A High-Quality Entropy Source Using van der Waals Heterojunction for True Random Number Generation

TL;DR

This paper introduces a compact, all-electronic van der Waals heterostructure device that efficiently extracts entropy from quantum physical processes to generate high-quality true random sequences suitable for cryptography, operating across a wide temperature range.

Contribution

The authors develop a novel vdW heterostructure device that achieves record high min-entropy extraction and tunable entropy generation rates for true random number generation.

Findings

Achieved >0.98 bits/bit min-entropy in random sequences.

Verified the randomness using NIST standards.
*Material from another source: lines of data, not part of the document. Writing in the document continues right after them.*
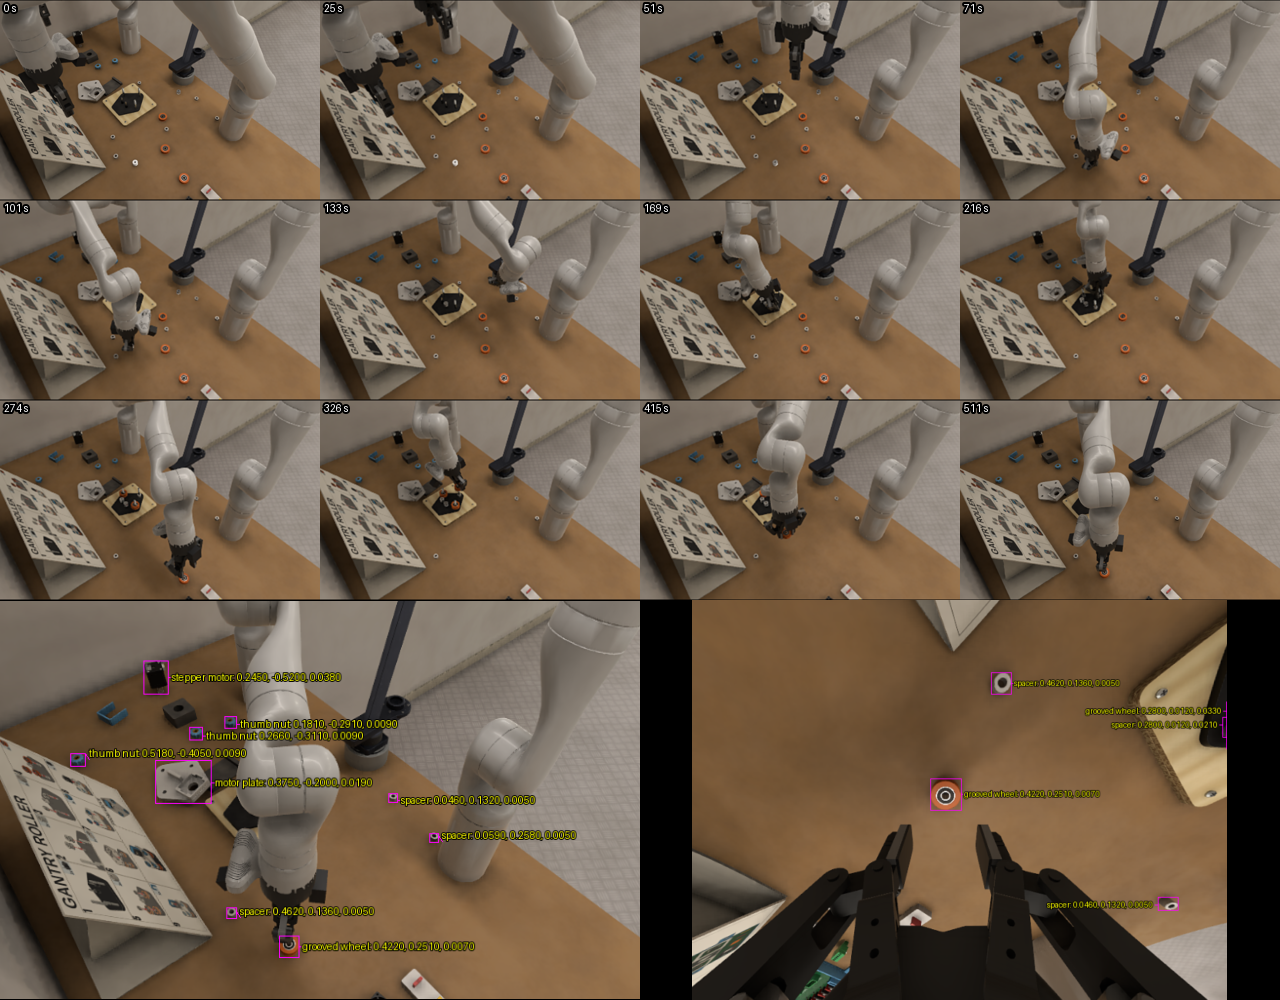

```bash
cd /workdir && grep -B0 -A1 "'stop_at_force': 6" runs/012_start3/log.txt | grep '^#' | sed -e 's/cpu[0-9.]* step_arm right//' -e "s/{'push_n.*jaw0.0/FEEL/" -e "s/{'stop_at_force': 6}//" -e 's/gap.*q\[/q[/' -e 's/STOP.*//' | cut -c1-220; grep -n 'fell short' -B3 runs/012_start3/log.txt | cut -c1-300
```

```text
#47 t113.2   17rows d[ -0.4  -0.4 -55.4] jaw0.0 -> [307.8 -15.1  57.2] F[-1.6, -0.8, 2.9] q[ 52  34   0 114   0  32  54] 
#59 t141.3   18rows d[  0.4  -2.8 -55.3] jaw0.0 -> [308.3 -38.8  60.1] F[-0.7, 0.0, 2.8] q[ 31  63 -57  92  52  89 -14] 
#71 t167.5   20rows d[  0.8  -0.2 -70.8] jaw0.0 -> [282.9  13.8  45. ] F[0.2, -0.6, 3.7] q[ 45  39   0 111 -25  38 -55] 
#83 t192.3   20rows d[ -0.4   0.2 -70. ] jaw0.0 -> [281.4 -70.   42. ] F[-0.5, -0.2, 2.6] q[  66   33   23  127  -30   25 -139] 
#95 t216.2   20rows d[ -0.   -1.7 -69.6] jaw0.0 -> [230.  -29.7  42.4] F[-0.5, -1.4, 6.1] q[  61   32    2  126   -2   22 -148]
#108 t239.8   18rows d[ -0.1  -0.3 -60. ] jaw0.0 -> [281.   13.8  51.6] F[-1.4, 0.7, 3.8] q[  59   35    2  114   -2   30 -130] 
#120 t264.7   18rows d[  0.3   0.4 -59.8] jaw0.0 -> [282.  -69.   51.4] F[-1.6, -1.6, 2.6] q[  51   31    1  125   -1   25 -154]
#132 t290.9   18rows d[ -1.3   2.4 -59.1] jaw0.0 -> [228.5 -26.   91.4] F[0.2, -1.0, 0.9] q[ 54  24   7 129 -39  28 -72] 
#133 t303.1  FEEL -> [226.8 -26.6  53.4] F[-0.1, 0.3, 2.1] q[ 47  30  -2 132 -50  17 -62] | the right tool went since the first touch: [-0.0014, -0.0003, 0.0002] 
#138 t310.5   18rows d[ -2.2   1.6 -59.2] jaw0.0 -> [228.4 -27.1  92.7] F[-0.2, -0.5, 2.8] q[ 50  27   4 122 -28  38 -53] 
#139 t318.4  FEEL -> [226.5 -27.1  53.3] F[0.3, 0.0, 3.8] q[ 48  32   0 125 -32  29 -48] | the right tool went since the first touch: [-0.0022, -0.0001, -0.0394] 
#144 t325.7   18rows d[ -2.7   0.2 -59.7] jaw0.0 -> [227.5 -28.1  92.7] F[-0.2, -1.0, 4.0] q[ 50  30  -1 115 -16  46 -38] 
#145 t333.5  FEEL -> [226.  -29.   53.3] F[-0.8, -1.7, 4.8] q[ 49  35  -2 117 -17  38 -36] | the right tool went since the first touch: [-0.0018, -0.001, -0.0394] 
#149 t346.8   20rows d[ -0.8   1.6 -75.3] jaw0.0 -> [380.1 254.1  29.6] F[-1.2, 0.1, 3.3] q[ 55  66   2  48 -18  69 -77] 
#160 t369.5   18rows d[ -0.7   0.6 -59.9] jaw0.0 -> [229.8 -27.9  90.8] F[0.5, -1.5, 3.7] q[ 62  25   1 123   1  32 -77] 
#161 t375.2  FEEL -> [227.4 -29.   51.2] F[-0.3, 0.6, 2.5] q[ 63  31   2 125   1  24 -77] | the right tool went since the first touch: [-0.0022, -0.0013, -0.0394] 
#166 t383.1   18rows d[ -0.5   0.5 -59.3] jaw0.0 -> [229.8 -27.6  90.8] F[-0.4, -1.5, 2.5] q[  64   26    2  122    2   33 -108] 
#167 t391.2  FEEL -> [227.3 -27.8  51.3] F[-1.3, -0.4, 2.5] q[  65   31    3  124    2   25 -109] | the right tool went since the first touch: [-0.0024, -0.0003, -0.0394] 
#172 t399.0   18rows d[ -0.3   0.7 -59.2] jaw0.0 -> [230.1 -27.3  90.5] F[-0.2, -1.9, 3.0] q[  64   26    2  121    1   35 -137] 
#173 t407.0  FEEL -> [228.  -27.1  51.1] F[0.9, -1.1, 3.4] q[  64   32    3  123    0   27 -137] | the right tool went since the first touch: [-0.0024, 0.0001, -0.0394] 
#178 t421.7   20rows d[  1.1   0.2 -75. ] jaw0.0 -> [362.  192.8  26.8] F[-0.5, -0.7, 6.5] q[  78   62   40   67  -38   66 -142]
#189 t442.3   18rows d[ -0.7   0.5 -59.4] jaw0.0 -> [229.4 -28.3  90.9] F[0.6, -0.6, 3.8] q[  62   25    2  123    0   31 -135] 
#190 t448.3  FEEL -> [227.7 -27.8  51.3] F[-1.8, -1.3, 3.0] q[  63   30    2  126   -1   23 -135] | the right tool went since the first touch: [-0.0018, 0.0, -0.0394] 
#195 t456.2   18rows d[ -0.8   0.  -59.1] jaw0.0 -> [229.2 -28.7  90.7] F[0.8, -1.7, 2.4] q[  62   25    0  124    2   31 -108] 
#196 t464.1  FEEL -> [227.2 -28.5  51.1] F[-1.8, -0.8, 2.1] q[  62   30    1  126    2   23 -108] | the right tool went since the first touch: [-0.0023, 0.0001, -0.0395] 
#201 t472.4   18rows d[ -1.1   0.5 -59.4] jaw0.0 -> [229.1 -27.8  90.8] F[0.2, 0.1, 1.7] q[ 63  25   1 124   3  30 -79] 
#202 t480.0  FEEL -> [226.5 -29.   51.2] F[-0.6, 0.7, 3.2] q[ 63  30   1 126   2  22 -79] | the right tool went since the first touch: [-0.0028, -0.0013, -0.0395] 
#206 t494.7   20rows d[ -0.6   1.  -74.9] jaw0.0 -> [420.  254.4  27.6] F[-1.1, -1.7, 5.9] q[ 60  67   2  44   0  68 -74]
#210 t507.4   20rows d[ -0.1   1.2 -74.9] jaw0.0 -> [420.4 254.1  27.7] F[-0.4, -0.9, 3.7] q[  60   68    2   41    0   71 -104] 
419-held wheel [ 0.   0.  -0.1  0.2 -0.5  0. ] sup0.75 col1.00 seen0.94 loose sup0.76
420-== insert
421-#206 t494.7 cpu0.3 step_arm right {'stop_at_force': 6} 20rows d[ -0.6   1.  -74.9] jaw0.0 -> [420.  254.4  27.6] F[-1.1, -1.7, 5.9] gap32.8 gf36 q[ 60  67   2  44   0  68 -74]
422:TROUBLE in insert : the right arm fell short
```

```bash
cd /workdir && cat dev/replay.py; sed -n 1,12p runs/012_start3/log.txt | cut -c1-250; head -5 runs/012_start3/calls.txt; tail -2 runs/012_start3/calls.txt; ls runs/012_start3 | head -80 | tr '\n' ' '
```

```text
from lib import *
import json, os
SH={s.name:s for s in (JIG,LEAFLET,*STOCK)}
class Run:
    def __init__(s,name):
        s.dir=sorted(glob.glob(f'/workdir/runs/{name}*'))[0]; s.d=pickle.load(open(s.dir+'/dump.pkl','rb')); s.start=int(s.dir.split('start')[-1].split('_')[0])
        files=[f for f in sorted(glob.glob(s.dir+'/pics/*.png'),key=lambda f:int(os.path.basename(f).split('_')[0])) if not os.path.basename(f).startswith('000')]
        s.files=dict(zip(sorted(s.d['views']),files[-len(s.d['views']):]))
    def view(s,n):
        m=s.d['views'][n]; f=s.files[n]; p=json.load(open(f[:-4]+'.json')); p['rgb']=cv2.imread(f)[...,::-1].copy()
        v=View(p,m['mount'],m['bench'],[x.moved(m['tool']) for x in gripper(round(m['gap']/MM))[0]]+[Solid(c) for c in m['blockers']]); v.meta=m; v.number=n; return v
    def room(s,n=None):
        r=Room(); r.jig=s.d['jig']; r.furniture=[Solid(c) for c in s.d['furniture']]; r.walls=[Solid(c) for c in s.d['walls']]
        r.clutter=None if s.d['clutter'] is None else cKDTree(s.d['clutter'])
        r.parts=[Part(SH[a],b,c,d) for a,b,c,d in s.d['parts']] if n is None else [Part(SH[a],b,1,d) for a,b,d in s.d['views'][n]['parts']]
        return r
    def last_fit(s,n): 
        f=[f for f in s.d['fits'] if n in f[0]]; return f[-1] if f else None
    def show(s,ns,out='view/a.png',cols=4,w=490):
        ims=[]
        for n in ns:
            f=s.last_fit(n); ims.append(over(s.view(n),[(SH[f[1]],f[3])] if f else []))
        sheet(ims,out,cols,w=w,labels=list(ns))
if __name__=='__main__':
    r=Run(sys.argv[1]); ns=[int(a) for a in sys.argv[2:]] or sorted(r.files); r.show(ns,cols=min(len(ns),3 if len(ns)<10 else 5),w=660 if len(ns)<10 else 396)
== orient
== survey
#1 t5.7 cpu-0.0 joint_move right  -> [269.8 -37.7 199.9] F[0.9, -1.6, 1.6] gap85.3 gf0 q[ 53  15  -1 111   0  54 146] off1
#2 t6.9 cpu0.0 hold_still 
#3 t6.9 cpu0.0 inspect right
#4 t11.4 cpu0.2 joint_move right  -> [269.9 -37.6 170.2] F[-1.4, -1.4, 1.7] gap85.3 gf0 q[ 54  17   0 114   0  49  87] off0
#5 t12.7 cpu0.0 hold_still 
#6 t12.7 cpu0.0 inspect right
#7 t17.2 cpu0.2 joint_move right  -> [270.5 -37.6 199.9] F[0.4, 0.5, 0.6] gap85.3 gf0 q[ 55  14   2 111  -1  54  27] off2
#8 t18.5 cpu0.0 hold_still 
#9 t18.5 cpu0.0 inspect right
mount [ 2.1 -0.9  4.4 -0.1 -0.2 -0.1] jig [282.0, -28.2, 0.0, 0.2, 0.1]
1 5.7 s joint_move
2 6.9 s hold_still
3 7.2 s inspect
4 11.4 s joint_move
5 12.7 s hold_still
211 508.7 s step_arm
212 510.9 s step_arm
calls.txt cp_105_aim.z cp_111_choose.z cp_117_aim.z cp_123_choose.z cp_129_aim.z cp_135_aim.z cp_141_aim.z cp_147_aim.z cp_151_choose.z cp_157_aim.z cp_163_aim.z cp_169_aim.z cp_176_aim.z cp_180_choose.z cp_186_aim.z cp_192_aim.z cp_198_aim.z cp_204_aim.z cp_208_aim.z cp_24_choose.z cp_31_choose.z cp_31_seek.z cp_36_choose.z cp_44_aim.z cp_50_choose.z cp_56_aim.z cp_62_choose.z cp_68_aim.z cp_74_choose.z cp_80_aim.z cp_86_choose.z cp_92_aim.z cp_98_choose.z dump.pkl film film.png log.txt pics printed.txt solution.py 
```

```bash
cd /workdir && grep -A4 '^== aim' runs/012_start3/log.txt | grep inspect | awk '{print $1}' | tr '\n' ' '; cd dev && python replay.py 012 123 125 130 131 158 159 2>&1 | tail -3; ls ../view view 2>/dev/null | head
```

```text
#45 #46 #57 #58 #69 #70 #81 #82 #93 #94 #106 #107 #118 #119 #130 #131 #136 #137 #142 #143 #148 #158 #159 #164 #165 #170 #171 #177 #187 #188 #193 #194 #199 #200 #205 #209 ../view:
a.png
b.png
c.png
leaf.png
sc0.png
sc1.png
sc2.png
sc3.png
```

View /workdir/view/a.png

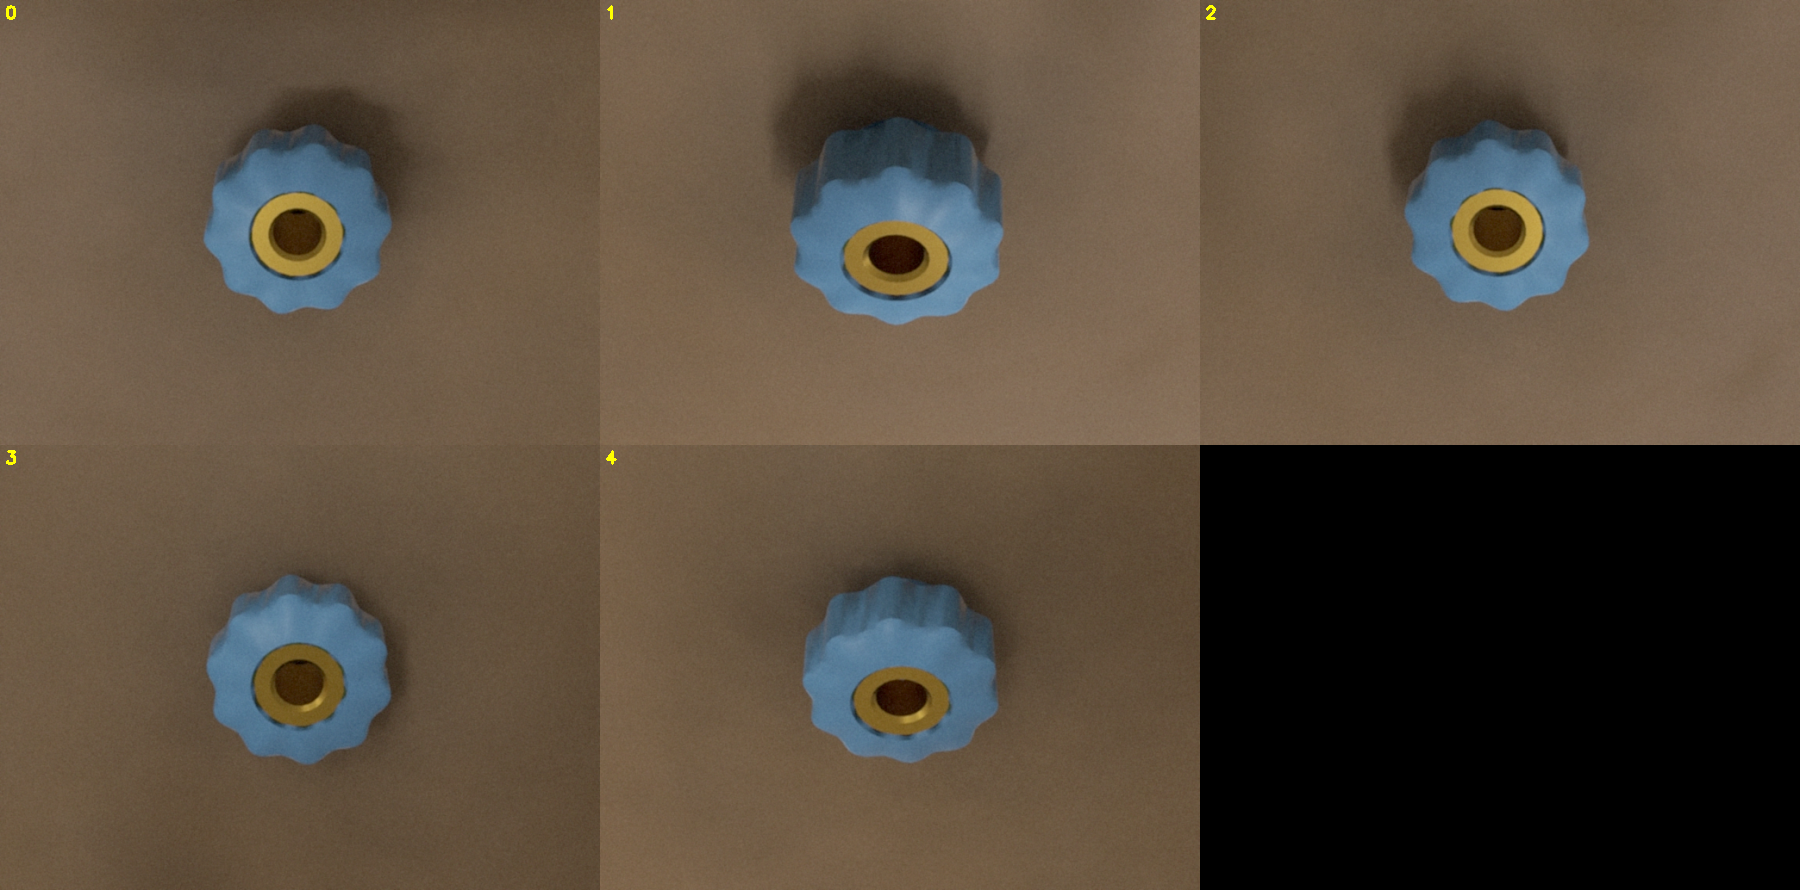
Demonstrated operation from cryogenic to ambient temperatures.

Abstract

Generators of random sequences used in high-end applications such as cryptography rely on entropy sources for their indeterminism. Physical processes governed by the laws of quantum mechanics are excellent sources of entropy available in nature. However, extracting enough entropy from such systems for generating truly random sequences is challenging while maintaining the feasibility of the extraction procedure for real-world applications. Here, we present a compact and an all-electronic van der Waals (vdW) heterostructure-based device capable of detecting discrete charge fluctuations for extracting entropy from physical processes and use it for the generation of independent and identically distributed (IID) true random sequences. We extract a record high value ($>0.98~bits/bit$) of min-entropy using the proposed scheme. We demonstrate an entropy generation rate tunable over multiple orders of magnitude and show the persistence of the underlying physical process for temperatures ranging from cryogenic to ambient conditions. We verify the random nature of the generated sequences using tests such as NIST SP 800-90B standard and other statistical measures and verify the suitability our random sequence for cryptographic applications using the NIST SP 800-22 standard. The generated random sequences are then used in implementing various randomized algorithms without any preconditioning steps.